A first strategy to handle multiple emission functions might be to pick a single emitter for each sample (using some random variable), adjust the pdf accordingly, and rely on multiple samples to cover all the functions. However, this is quite wasteful of our intersection tests considering that these emission functions should be completely additive for a given direction, we can do better by using all functions and multiple importance sampling between them. Note this is a separate application of MIS, used in addition to the MIS between path tracing techniques we already apply during the path tracing algorithm.

So let us consider a new type of external emitter that is simply an array of N external emitters, and consider how to sample it.
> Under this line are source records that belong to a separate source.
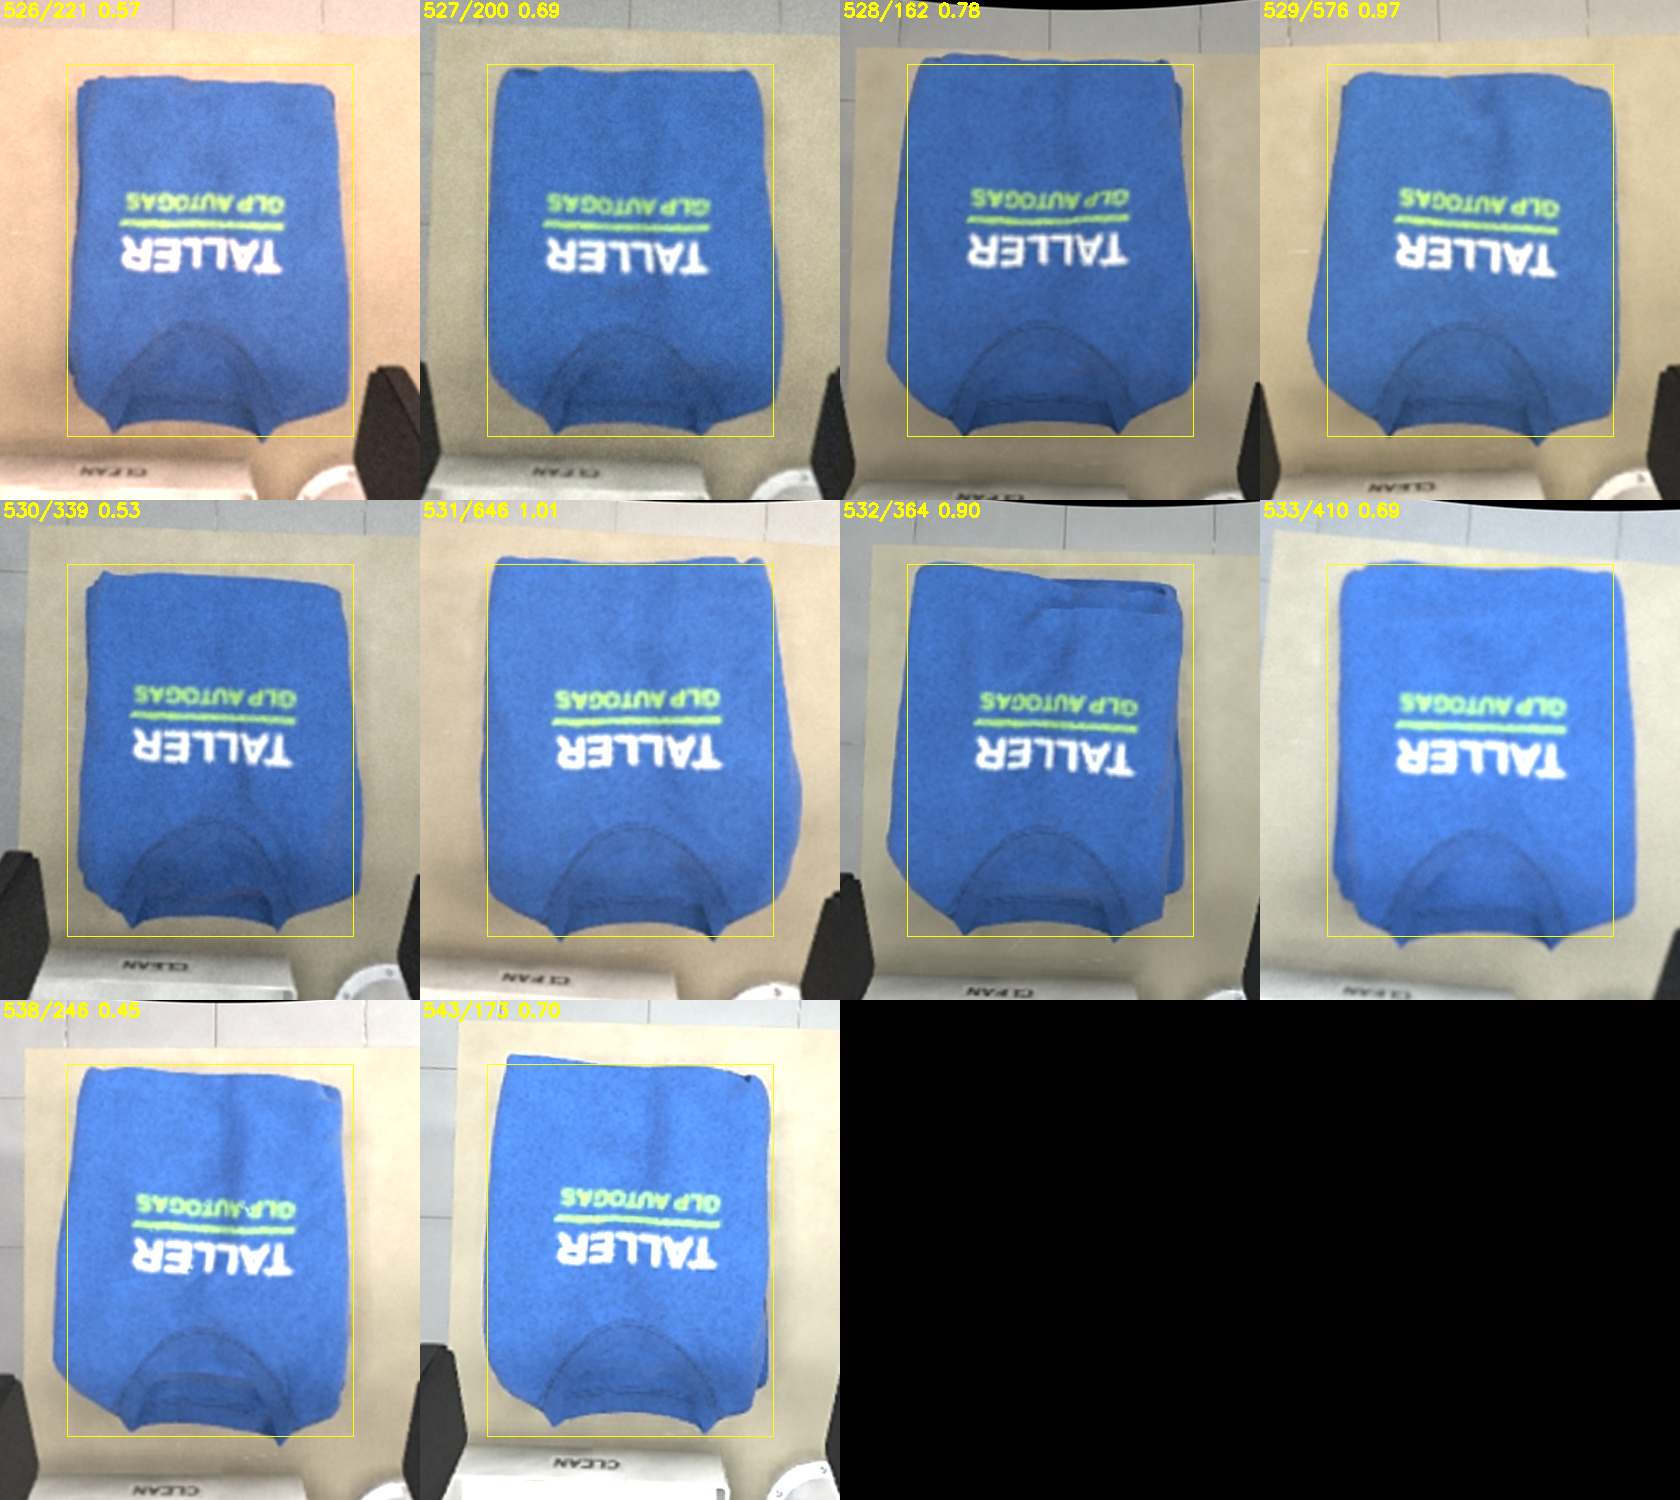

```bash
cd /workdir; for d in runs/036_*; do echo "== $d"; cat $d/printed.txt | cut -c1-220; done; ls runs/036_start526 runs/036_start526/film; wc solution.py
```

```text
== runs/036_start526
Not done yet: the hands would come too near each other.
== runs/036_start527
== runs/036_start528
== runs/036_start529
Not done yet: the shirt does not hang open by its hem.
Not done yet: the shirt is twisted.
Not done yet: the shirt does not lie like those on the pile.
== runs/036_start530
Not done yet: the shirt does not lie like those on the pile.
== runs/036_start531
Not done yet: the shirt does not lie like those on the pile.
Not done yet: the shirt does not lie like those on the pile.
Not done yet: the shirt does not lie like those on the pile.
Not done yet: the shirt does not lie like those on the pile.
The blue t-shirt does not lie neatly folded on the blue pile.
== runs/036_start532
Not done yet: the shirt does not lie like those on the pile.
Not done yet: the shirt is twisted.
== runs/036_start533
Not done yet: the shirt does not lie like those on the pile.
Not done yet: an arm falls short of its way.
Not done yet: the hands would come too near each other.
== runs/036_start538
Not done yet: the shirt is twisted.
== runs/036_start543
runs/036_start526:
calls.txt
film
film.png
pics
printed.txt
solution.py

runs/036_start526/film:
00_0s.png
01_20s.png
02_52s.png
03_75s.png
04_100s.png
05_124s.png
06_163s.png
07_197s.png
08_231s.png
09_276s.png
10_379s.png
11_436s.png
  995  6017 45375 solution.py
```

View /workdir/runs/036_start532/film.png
We define each emitter as a function of direction as:

$$f_i(\omega)$$

Each emitter has probability density with respect to solid angle of:

$$p_i(\omega)$$

We also define our discrete probabilities for choosing one of these N emitters as:

$$\left\{ s_1, ..., s_N \right\} \qquad \sum_{i=1}^N{s_i} = 1$$

We can then define the value and probability density of our combined emitter as:

$$f(\omega) = \sum_{i=1}^N{f_i(\omega)}$$
$$p(\omega) = \sum_{i=1}^N{s_i p_i(\omega)}$$

Our sampling function is constructed from the sampling functions for each emitter as follows:

• Pick an emitter according to the probabilities $s_i$
• Sample a world space direction using the sampling function of the chosen emitter
• Compute the radiance and combined pdf using the equations above

This multiple importance sampling step nicely handles the fact that sunlight and skylight are non-zero over very different solid angles: even if we choose the sky emitter and happen to lie within the solid angle of the sun (producing a very large radiance value), the combined pdf will take into account the density of all emitters resulting in a low-variance estimate.
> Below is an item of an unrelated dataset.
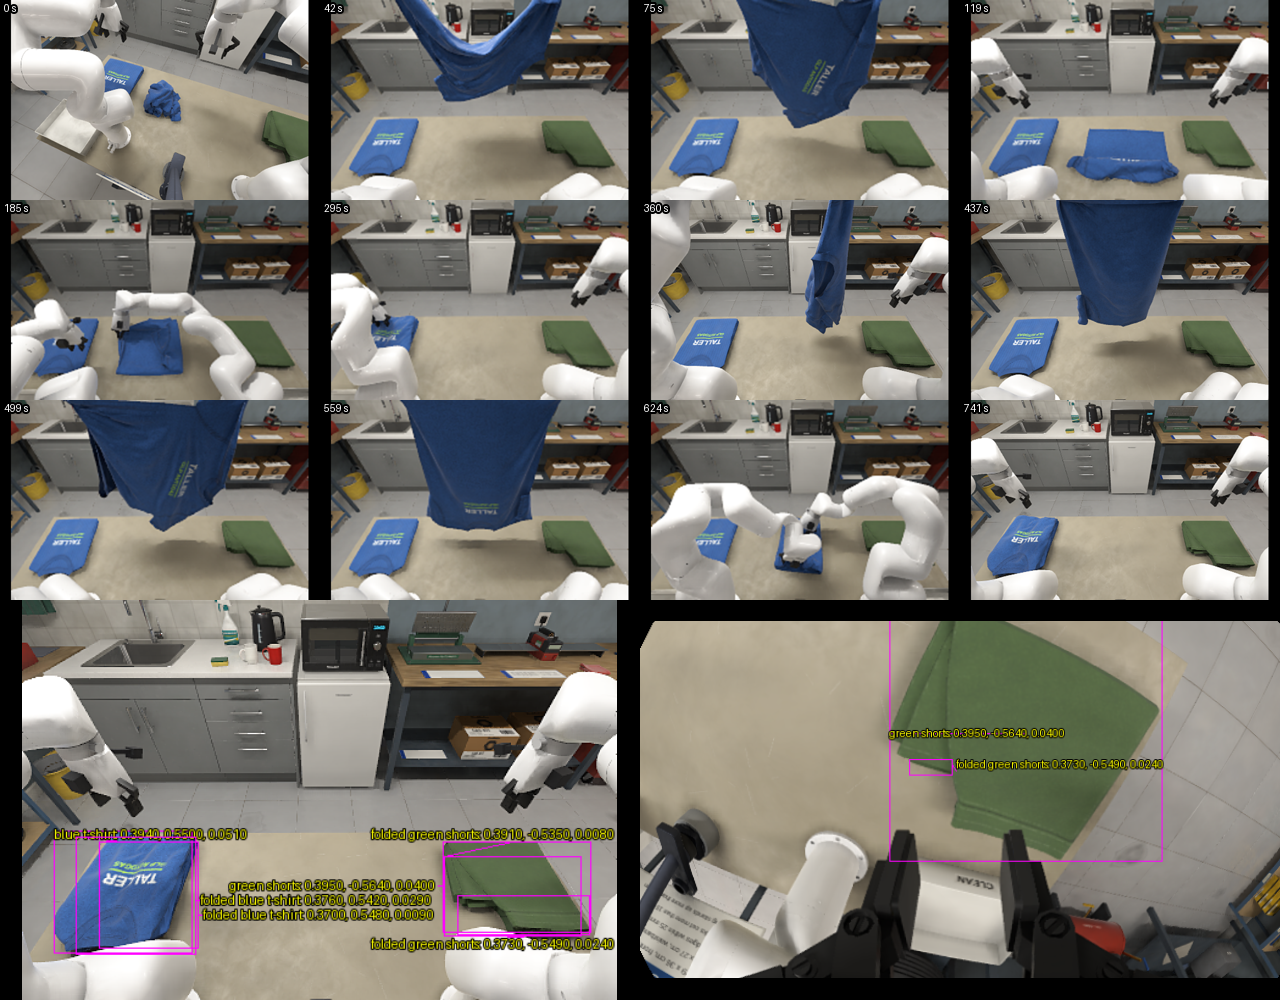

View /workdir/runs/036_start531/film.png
A sensible approach for choosing the discrete probabilities $s_i$ is to use the proportion of the total power provided by each emitter.

## Multiple Emitters With Restricted Sampling

What I hadn’t realised before is that it’s perfectly valid to make the discrete probability for one or more of the emitters 0. This can of course result in the combined radiance function (as defined above) being non-zero when the combined pdf is zero. When this situation is detected by calling code while the emitters are being evaluated for some direction, it should be treated as “this direction can only be sampled by BSDF sampling”, setting the multiple importance sampling weight to 1 (since there is only one technique for this direction).

This gives us a way to only multiple importance sample between BSDF sampling and emitter sampling for some components of the external lighting, with the remaining components (that have 0 discrete probability) sampled only using BSDF sampling.

Somewhat counter-intuitively, I get lower variance when using this approach with sunlight and skylight. I produced a reference image for this scene using 1024spp, then looked at the convergence speed for discrete probabilities that correspond to the following ratios:

• 5050 sunlight/skylight
• 9010 sunlight/skylight
• 1000 sunlight/skylight (i.e. only the sun emitter can be sampled explicitly)

Here’s the reference image, sorry for the lack of shading normals on the Stanford bunny: Here’s a log/log graph of the results for each of the 3 sampling strategies for the external emitters. The x axis is the base-2 logarithm of the sample count, so the data points are at from 1,2,4 etc up to 256 samples. The y axis is the base-10 logarithm of RMSE, so lower is better. (At some point I need to implement a perceptual metric, but RMSE will have to do for now.) The technique with the lowest noise is the technique that doesn’t explicitly sample skylight at all, relying only on BSDF sampling to find skylight not within the solid angle of the sun. I think this works out because:

• By always sampling sunlight, we removed a random variable from the system.
• Since BSDF sampling only for skylight is already a good technique, the net effect of removing a random variable is less overall noise.